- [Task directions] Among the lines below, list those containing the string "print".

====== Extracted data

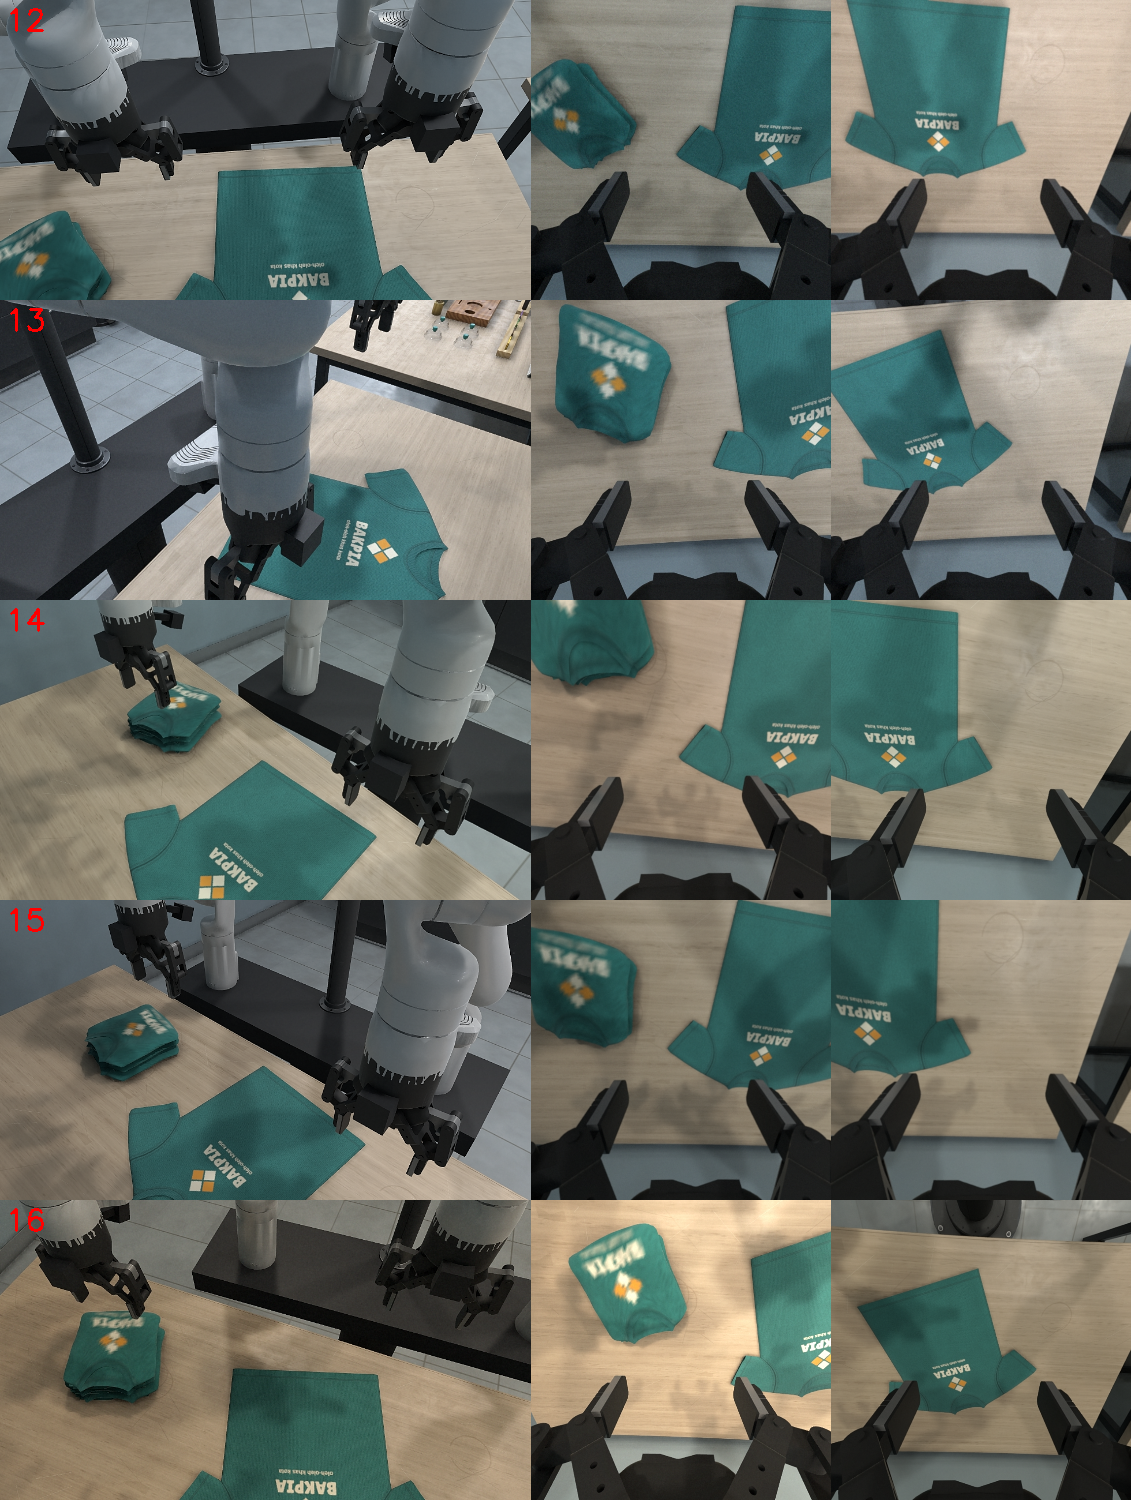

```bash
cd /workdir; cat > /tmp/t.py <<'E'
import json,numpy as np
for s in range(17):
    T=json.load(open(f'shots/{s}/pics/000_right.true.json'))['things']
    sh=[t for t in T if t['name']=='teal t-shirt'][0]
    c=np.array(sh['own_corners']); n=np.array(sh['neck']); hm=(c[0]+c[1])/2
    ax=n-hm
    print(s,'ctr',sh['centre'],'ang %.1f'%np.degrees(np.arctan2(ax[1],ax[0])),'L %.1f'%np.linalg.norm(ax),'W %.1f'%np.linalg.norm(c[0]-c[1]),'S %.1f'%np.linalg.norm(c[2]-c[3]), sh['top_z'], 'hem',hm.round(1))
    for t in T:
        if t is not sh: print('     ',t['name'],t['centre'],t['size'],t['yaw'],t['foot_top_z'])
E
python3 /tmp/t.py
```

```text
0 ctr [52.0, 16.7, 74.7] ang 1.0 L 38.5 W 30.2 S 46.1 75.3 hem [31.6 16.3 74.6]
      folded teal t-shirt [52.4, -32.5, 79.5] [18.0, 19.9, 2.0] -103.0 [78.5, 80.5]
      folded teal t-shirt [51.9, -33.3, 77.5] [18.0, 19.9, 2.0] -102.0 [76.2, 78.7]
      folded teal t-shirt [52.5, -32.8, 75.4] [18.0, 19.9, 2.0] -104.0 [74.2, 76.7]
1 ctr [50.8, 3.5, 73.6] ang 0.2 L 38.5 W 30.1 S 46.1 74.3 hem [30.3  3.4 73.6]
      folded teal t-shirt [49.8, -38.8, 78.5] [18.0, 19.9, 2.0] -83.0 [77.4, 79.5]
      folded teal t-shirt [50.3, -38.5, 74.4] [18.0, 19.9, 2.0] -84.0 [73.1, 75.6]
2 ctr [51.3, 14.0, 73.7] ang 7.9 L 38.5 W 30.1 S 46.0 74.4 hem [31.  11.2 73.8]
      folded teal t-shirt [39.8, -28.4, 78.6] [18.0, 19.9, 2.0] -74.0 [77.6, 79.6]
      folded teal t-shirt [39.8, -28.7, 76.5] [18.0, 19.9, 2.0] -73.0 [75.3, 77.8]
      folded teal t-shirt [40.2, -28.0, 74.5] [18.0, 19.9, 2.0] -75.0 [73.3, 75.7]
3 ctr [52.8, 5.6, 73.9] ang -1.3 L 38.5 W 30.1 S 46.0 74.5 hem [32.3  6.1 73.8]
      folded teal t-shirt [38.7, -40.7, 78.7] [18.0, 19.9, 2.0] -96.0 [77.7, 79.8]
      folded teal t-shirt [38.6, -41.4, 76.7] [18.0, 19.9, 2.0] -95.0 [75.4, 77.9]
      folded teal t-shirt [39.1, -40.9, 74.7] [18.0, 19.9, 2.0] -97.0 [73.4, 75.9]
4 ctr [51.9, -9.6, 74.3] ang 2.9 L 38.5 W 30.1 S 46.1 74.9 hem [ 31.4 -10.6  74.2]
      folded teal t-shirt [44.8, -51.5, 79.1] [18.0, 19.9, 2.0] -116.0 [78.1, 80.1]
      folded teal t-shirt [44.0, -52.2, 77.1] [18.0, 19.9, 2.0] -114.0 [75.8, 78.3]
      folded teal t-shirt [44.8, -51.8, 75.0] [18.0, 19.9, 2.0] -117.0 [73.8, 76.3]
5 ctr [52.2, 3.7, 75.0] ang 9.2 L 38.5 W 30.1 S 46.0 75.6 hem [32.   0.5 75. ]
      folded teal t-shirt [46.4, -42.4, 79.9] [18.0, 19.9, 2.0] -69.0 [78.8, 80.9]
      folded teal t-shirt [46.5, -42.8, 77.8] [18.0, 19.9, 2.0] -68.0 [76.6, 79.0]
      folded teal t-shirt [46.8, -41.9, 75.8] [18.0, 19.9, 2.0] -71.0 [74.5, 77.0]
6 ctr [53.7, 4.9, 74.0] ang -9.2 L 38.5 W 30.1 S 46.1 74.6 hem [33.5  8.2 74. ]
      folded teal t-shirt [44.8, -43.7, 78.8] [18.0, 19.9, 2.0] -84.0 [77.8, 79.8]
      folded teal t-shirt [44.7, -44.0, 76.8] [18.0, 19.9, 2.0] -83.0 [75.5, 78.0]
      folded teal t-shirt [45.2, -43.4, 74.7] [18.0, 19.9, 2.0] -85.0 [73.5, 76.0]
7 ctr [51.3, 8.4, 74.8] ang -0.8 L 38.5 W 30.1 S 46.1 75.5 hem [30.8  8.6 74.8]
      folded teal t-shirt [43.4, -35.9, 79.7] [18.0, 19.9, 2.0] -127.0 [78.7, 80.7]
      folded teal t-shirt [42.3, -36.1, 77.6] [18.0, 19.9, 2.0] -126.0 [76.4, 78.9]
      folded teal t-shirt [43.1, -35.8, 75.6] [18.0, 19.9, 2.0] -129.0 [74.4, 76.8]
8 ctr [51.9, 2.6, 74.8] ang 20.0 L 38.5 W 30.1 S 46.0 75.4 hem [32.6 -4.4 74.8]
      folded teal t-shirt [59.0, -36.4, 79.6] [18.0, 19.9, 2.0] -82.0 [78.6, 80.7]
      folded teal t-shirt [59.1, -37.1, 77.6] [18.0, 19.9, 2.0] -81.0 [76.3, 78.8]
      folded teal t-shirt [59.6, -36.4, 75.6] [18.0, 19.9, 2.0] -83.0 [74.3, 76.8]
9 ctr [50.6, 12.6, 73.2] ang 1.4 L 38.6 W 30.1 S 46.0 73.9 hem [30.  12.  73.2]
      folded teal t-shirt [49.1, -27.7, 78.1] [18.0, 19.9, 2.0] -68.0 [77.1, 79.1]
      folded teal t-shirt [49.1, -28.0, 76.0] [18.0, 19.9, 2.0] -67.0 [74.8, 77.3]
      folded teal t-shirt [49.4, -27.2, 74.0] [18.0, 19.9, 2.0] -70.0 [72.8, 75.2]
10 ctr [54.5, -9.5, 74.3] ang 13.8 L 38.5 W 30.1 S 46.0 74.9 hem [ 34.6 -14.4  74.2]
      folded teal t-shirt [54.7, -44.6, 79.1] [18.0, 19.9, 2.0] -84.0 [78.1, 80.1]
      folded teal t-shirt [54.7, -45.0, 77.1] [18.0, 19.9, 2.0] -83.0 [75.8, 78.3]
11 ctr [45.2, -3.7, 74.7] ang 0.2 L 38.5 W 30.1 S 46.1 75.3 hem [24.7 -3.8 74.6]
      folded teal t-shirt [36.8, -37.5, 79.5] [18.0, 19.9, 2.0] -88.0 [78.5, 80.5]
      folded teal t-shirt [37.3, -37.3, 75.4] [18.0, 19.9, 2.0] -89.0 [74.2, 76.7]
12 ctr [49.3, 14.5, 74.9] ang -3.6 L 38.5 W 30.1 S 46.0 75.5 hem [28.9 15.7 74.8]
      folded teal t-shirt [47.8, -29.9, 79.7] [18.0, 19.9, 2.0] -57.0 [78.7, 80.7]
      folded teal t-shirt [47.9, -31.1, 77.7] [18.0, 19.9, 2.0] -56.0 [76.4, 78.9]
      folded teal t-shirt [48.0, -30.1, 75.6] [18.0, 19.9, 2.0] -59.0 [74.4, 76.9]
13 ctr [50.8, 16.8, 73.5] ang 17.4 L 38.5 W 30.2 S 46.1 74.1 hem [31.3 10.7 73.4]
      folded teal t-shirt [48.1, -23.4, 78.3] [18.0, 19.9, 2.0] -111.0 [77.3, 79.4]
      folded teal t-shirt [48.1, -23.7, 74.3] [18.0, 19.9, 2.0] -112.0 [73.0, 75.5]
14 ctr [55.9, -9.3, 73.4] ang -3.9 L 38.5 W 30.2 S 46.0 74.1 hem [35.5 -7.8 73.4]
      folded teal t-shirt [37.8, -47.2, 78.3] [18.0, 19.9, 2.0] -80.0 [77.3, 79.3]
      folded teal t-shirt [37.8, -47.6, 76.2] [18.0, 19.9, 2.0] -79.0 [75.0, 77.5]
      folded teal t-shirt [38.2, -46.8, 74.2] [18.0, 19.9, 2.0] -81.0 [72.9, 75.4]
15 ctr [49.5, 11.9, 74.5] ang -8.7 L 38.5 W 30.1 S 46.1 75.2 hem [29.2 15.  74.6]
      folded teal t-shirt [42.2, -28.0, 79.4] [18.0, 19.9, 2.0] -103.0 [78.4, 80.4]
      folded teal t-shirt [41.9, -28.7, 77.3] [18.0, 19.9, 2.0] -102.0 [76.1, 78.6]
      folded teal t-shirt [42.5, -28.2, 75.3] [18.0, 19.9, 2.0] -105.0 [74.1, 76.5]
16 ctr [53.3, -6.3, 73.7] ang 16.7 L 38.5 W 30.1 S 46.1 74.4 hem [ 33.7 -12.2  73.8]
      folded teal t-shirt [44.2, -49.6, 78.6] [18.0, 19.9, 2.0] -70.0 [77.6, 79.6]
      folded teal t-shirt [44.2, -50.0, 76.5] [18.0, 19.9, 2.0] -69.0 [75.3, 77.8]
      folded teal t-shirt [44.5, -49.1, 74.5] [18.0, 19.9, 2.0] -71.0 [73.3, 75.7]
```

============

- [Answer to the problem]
    print(s,'ctr',sh['centre'],'ang %.1f'%np.degrees(np.arctan2(ax[1],ax[0])),'L %.1f'%np.linalg.norm(ax),'W %.1f'%np.linalg.norm(c[0]-c[1]),'S %.1f'%np.linalg.norm(c[2]-c[3]), sh['top_z'], 'hem',hm.round(1))
        if t is not sh: print('     ',t['name'],t['centre'],t['size'],t['yaw'],t['foot_top_z'])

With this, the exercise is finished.